Wendy Ide 

Misericordia review – desire and dread in rural France

A young man’s village homecoming arouses enigmatic passions in this intriguing mystery from the director of Stranger By the Lake
  
  

Catherine Frot as Martine watches over a sleeping Jérémie (Félix Kysyl) in Misericordia.
Catherine Frot’s Martine keeps a close eye on Jérémie (Félix Kysyl) in Misericordia. Photograph: CG Cinema

Plenty of film-makers explore the intersection between desire and violence; it’s a recurring theme in the work of Rainer Werner Fassbinder, for example. But in the films of Stranger By the Lake director Alain Guiraudie, the overlap between the two is so great, it almost feels as if they are one and the same thing.

In this slippery French-language thriller, boyish, floppy-fringed Jérémie (Félix Kysyl) returns from Toulouse to the village of Saint-Martial for a funeral. His arrival unlocks a gnawing hunger among the villagers: Martine (Catherine Frot), the widow of the dead man, invites Jérémie to stay in her spare room for as long as he chooses, on the understanding that his personal space is hers to invade. Martine’s bullish son Vincent (Jean-Baptiste Durand) is unsettled by Jérémie’s presence, but there’s a menacing intimacy to their half-serious bouts of woodland wrestling.

Then there’s the local priest (Jacques Develay), with his candid, prying gaze, who always seems to be picking mushrooms at the same time as Jérémie, and whose interest in the younger man goes well beyond his spiritual wellbeing. And what of Jérémie himself? Is there a motive behind his prowling visits to sad-sack local farmer Walter (David Ayala) beyond just reconnecting with an old friend over glasses of pastis?

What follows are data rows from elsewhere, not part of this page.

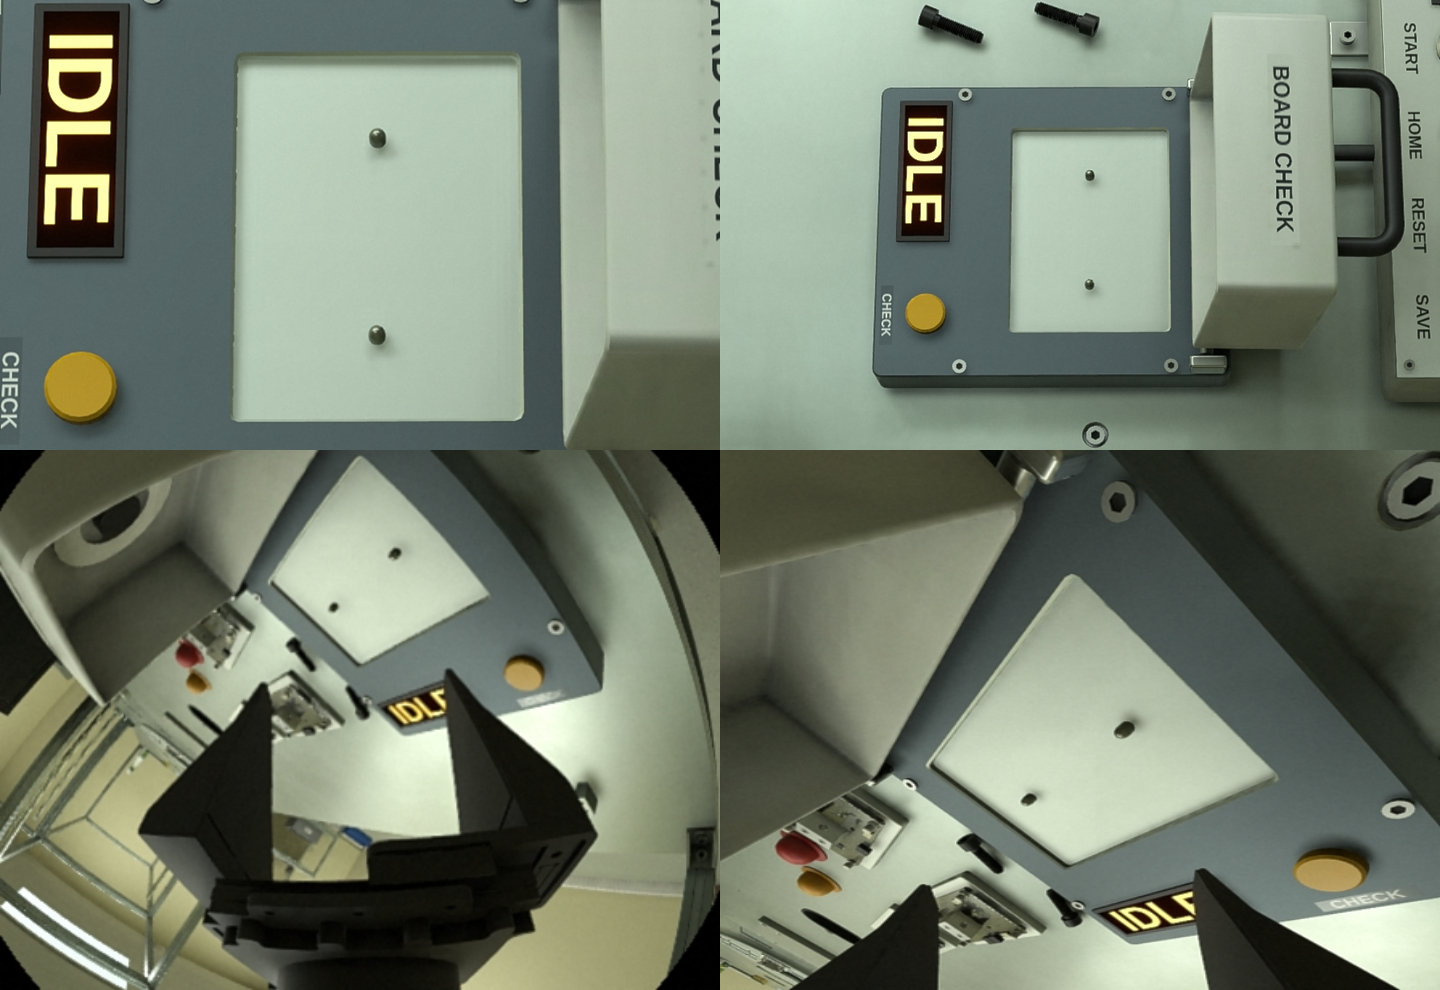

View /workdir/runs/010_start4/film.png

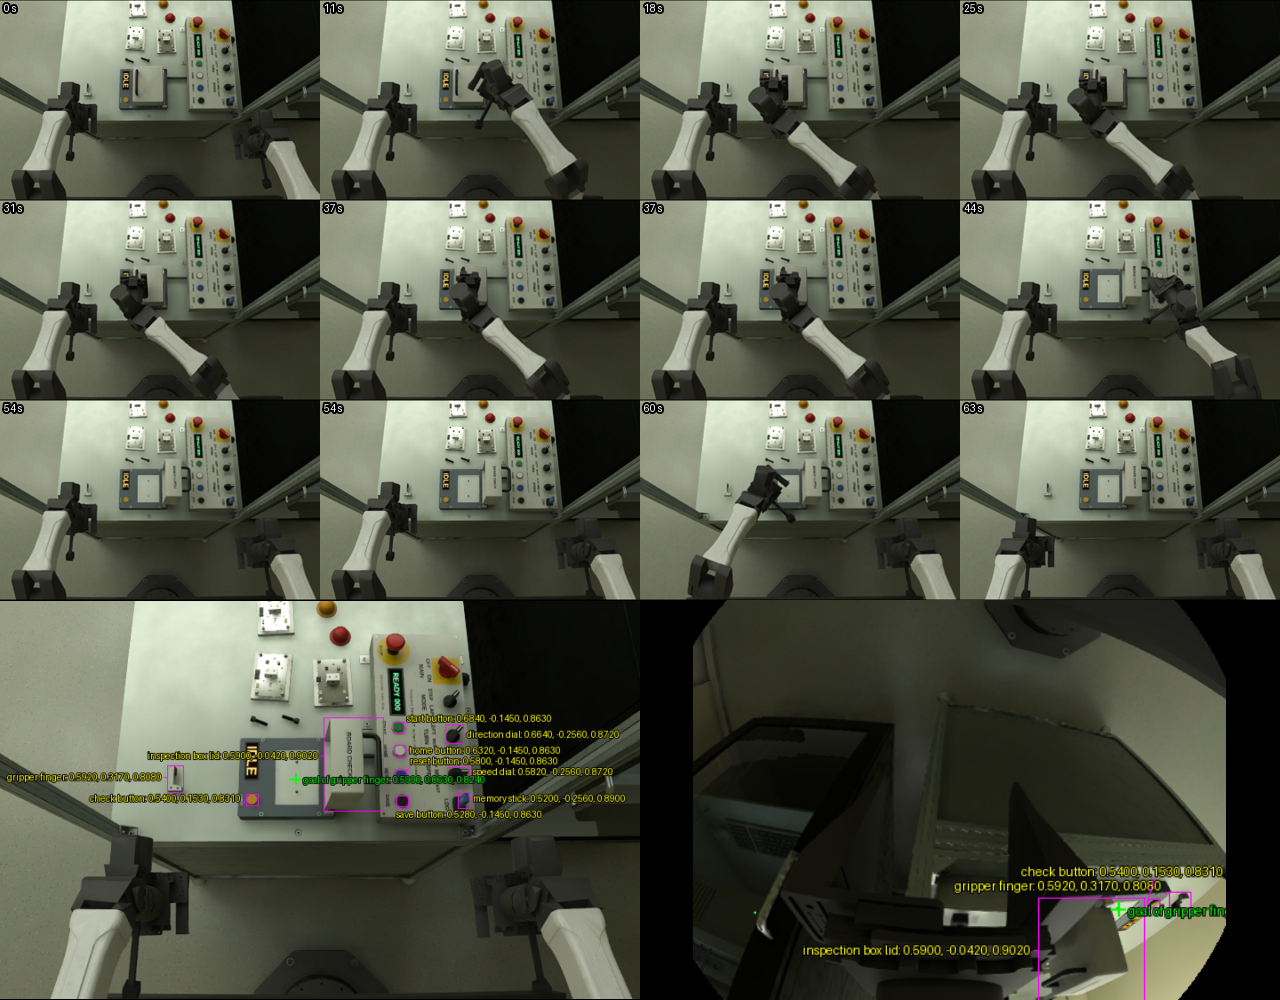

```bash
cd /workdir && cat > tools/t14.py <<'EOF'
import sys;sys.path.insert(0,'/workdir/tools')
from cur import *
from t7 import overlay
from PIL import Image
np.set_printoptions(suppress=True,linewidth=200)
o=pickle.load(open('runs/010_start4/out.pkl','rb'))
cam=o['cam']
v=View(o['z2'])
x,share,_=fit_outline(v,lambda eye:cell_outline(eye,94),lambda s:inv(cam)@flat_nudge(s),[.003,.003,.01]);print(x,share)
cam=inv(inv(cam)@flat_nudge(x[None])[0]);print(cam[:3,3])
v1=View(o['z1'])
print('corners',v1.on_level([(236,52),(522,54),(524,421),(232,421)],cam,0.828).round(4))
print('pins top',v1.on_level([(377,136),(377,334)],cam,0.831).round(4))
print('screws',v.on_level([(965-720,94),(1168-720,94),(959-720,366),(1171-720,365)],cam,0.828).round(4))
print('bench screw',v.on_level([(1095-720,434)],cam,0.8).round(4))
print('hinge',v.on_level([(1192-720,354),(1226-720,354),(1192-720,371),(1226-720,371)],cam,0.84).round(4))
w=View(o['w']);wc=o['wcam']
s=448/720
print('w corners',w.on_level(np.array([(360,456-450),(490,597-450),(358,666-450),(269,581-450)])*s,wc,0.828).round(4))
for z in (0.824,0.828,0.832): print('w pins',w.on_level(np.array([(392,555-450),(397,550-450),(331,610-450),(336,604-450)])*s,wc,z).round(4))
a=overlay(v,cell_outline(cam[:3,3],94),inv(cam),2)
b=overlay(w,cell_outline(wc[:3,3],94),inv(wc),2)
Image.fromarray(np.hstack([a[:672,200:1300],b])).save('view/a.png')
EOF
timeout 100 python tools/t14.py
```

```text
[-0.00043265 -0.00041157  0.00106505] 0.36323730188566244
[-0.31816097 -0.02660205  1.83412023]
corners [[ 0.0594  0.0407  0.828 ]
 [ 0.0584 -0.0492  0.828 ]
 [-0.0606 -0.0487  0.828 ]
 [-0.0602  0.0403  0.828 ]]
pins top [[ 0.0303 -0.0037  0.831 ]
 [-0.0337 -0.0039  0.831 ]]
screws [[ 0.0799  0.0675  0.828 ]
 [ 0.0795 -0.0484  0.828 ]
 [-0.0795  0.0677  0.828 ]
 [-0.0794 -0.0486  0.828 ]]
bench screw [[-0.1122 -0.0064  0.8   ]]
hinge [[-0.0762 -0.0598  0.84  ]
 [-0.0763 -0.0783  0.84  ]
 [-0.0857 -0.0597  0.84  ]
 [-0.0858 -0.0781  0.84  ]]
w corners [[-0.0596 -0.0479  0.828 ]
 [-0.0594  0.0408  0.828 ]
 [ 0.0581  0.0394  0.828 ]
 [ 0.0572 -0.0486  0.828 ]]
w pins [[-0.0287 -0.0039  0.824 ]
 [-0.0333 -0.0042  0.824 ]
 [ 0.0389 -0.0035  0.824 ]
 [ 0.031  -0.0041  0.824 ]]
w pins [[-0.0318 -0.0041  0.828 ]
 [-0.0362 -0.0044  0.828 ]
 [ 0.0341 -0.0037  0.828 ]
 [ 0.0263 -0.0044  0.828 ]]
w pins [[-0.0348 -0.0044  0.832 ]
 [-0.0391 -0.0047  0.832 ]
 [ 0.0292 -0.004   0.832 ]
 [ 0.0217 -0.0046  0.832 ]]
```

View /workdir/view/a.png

A murder raises the stakes, but even before the mystery surrounding the death of a central character, Guiraudie seeds Misericordia with needling sexual tension and latent savagery through an ominous, skin-prickling score by Marc Verdaguer and Claire Mathon’s snaking, shifty camerawork. It isn’t entirely satisfying – there are too many unfulfilled subplots and murky motivations – but this intriguingly tricky drama has a perverse appeal.

  • In UK and Irish cinemas

Watch a trailer for Misericordia.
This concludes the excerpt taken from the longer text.